De macht van de HEERE is groot
1 De HEERE regeert; laten de volken sidderen.
Hij troont tussen de cherubs; laat de aarde beven.
2 De HEERE is groot in Sion,
Híj is verheven boven alle volken.
3 Laten zij Uw grote en ontzagwekkende Naam loven.
Heilig is Hij.
4 Loof de macht van de Koning, Die het recht liefheeft.
Ú hebt een billijk bestuur gevestigd,
Ú hebt recht en gerechtigheid gedaan in Jakob.
5 Roem de HEERE, onze God;
buig u neer voor de voetbank van Zijn voeten.
Heilig is Hij.
6 Mozes en Aäron waren onder Zijn priesters,
Samuel onder wie Zijn Naam aanriepen;
zij riepen tot de HEERE
en Híj verhoorde hen.
7 Hij sprak tot hen in een wolkkolom;
zij hebben Zijn getuigenissen in acht genomen
en de verordeningen die Hij hun had gegeven.
8 HEERE, onze God, Ú hebt hen verhoord;
U bent voor hen een vergevend God geweest,
hoewel U wraak oefende over hun daden.
9 Roem de HEERE, onze God;
buig u neer voor Zijn heilige berg,
want heilig is de HEERE, onze God.
In desen Psalm wort gesproken van de macht des Heeren, mitsgaders van sijne gerechtigheyt, ende goedertierenheyt over sijn volck: met een vermaninge, door het exempel van Mose ende Aaron, om Godt in sijn gemeynte te loven.

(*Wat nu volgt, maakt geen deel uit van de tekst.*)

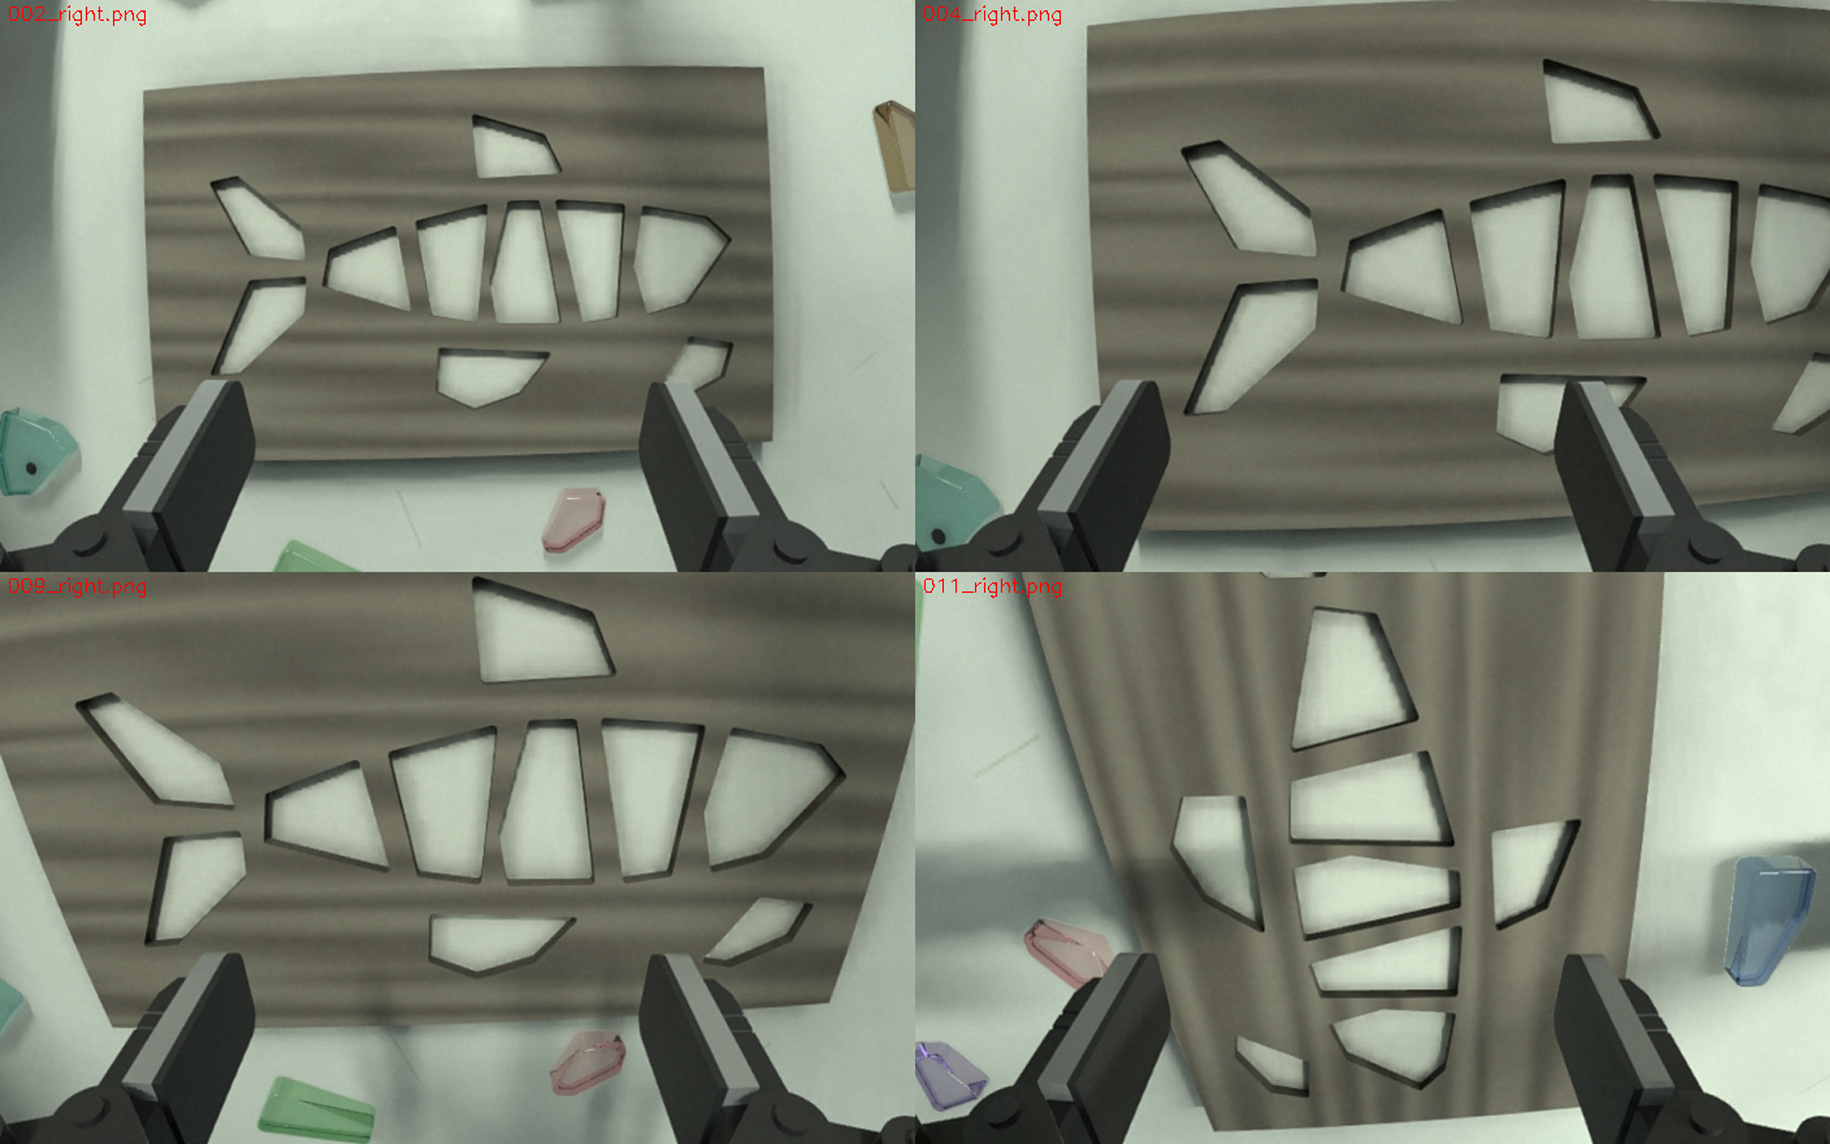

1 DE HEERE regeert, dat de volckeren beven: hy sitt [tusschen ] de Cherubim, de aerde bewege haer.
2 De HEERE is groot in Zion, ende hy is hooge boven alle volckeren.
3 Datse uwen grooten ende vreeslicken name loven, die heyligh is:
4 Ende de sterckte des Koninghs, die’t recht lief heeft: Ghy hebt billickheden bevestight, ghy hebt recht ende gerechtigheyt gedaen in Iacob.
5 Verheft den HEERE onsen Godt, ende buyght u neder voor den voetbanck sijner voeten, hy is heyligh.
6 Mose ende Aaron waren onder sijne Priesters, ende Samuel onder de aenroepers sijnes naems; sy riepen tot den HEERE, ende hy verhoordese.
7 Hy sprack tot hen in eene wolcken-colomne: sy hebben sijne getuygenissen onderhouden, ende d’insettingen [die ] hy hen gegeven hadde.
8 O HEERE onse Godt, ghy hebtse verhoort, ghy zijt hen geweest een vergevende Godt, hoewel wrake doende over hare daden.
9 Verheft den HEERE onsen Godt, ende buyght u voor den bergh sijner heyligheyt, want de HEERE onse Godt is heyligh.